救国の散財

今朝の朝日新聞の天声人語氏は、懐に余裕のある向きは「救国の散財」をしてほしい、と訴えていた。皆が沈み込んでいては、お金が回らず、再生はおぼつかない、からだそうだ。

交通機関の不規則な運転状況や、毎日時間帯の変わる計画停電では、仕事を終えて、帰宅を急ぐのが普通だろう。アフターファイヴに、映画や外食、ウィンドーショッピング、コンサートなど行く気にはなれないだろう。

そうすると、サービス業にお金が回らず、店を閉めるところもでるだろう。だから余裕のある人は、買い物をしたり、遊びにも使ってほしいというわけだ。

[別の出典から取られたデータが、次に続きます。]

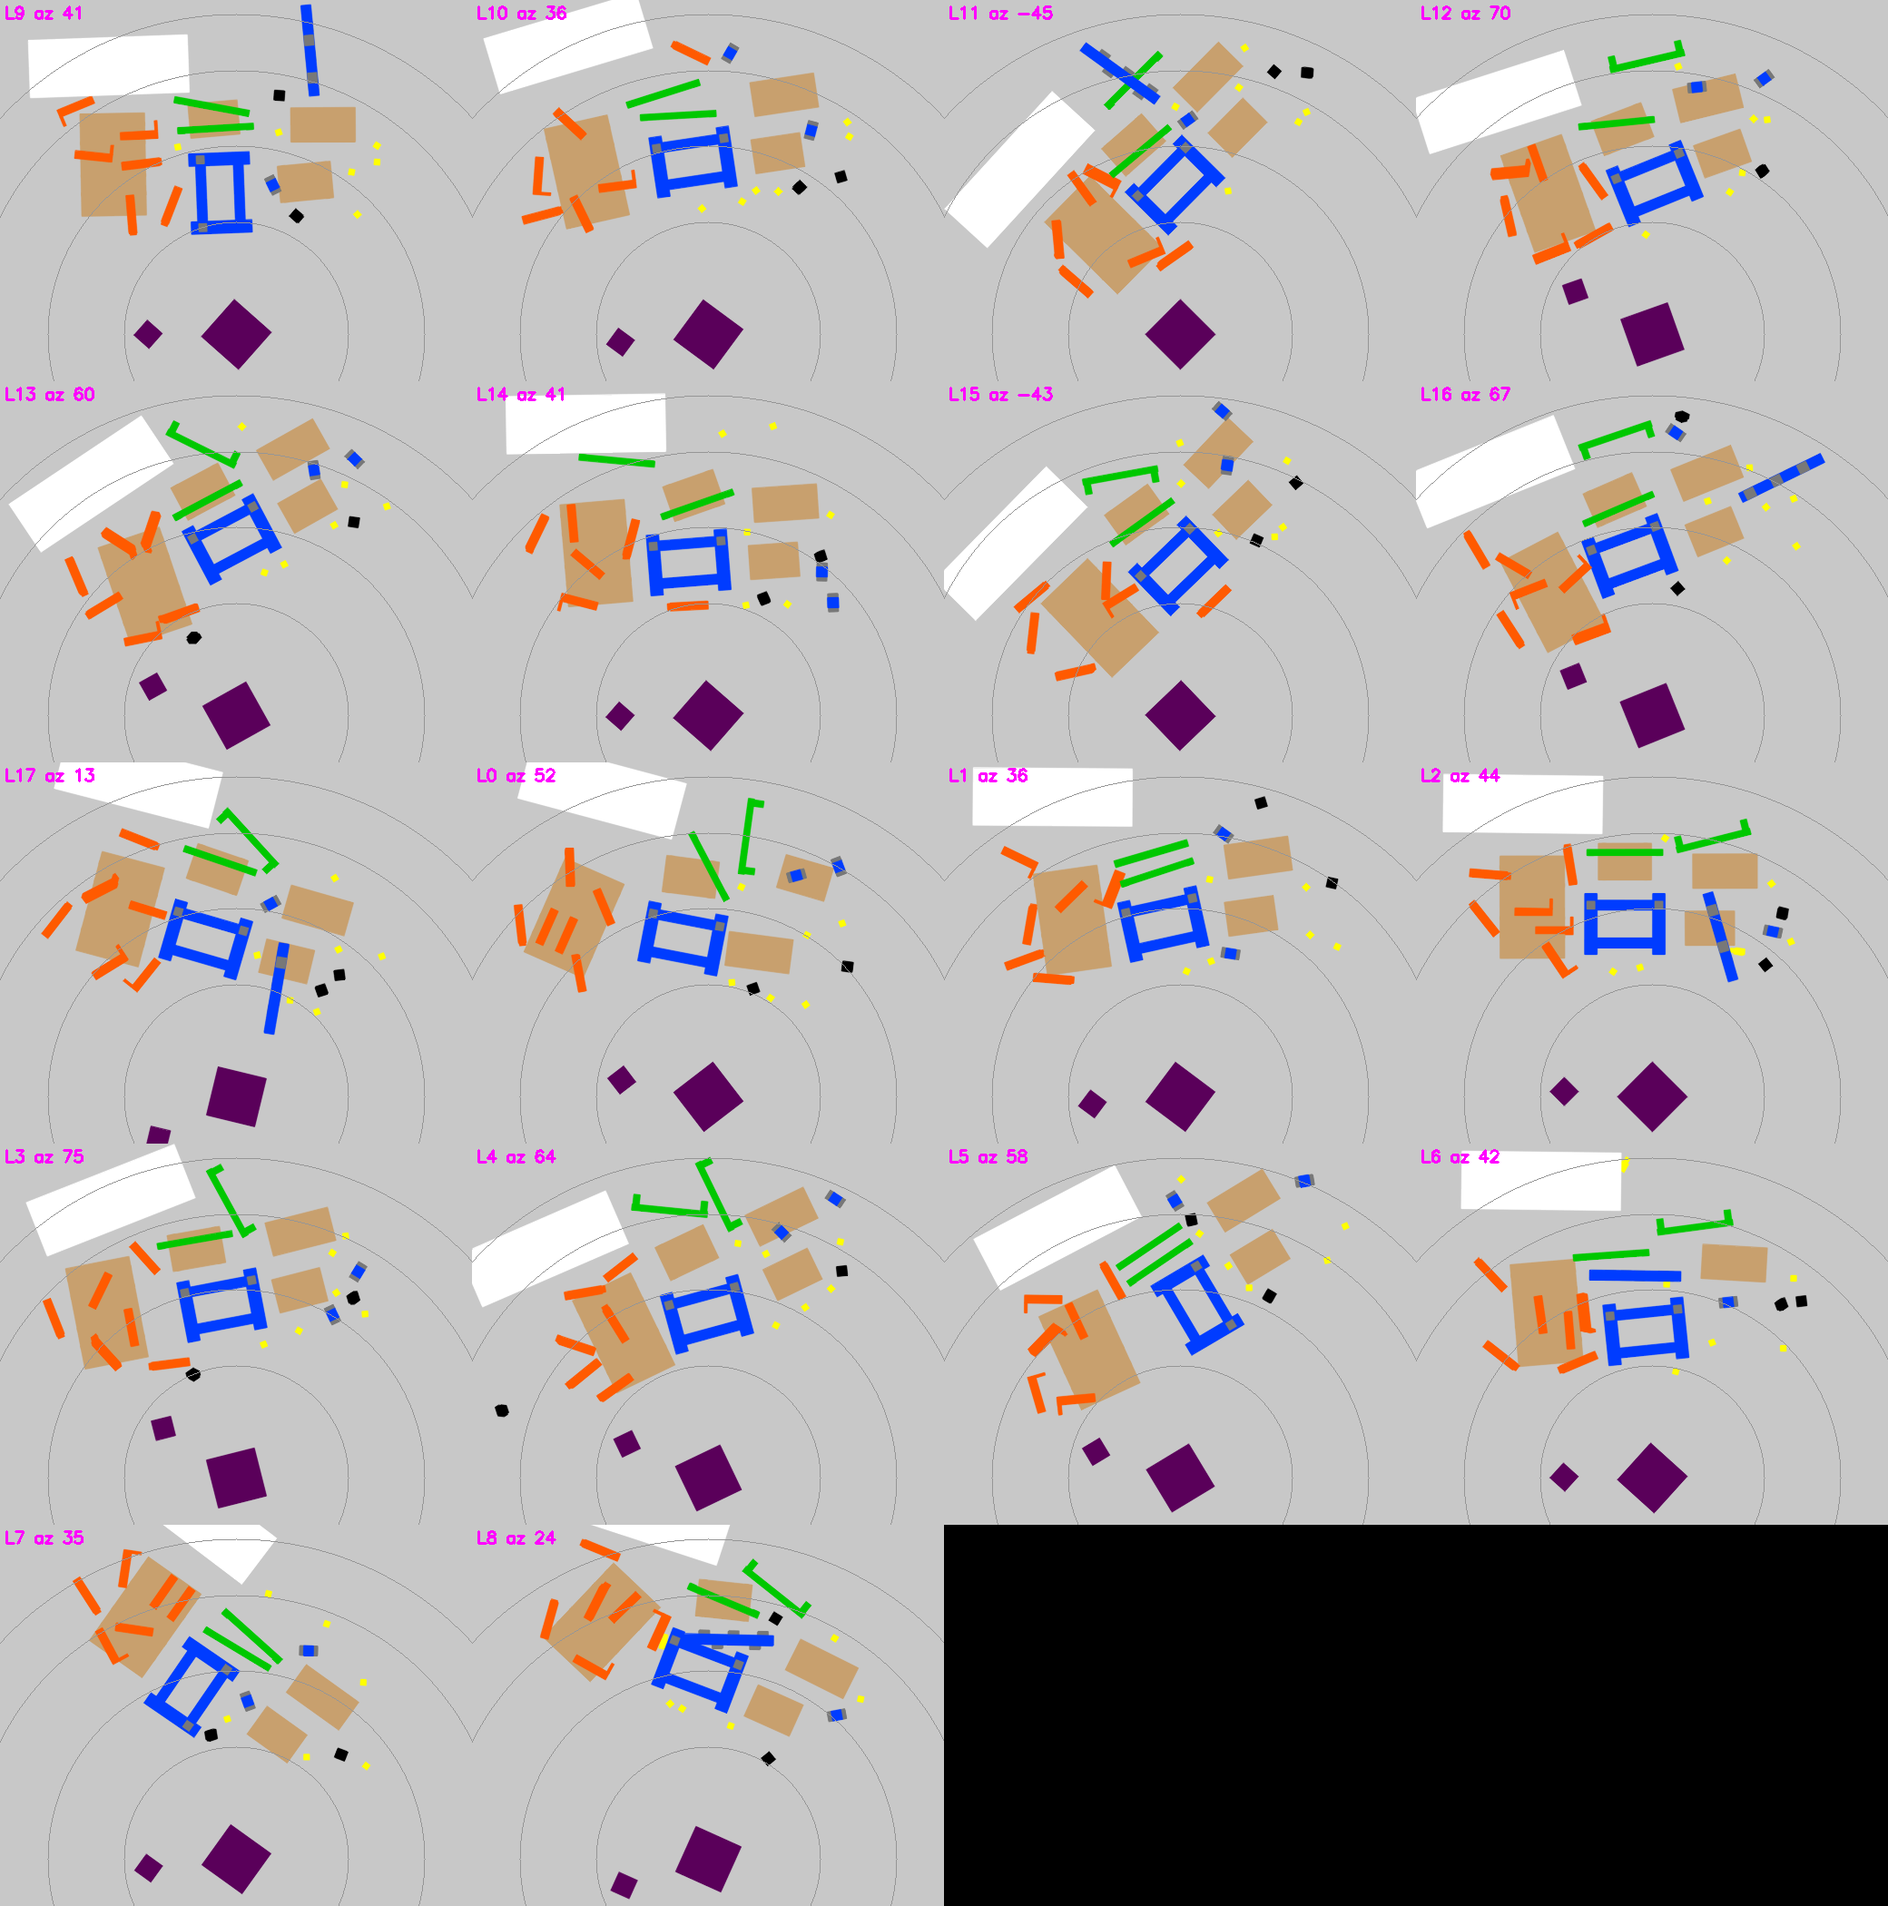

なんだか、この手のスローガンにこれまでひっぱりまわされたような気がする。「消費は善」とばかりに、使い捨てのもの、新しいもの、より大きいもの、がもてはやされ、「節約」はGNPをアップさせないから、悪いことのように言われてきた。

もちろん、消費を拡大すると、生活の質はあがったような気がするし、実際アップしている。でも今になると、のせられた、と思う部分がたくさんある。たとえば、東電のエコキュートの宣伝で、いつでも温かい室内、お風呂はいつでも入れて、快適な生活をみせられた。我が家とみれば、暖房は点でしかない。暖房器具のあるところから、ちょっと離れると、そこは北極並みの寒さだ。

改築して、我が家もセントラルヒーティングにしよう、エコキュートやソーラーエネルギーを使えば、売電もできる、と、とらぬ狸の皮算用もする。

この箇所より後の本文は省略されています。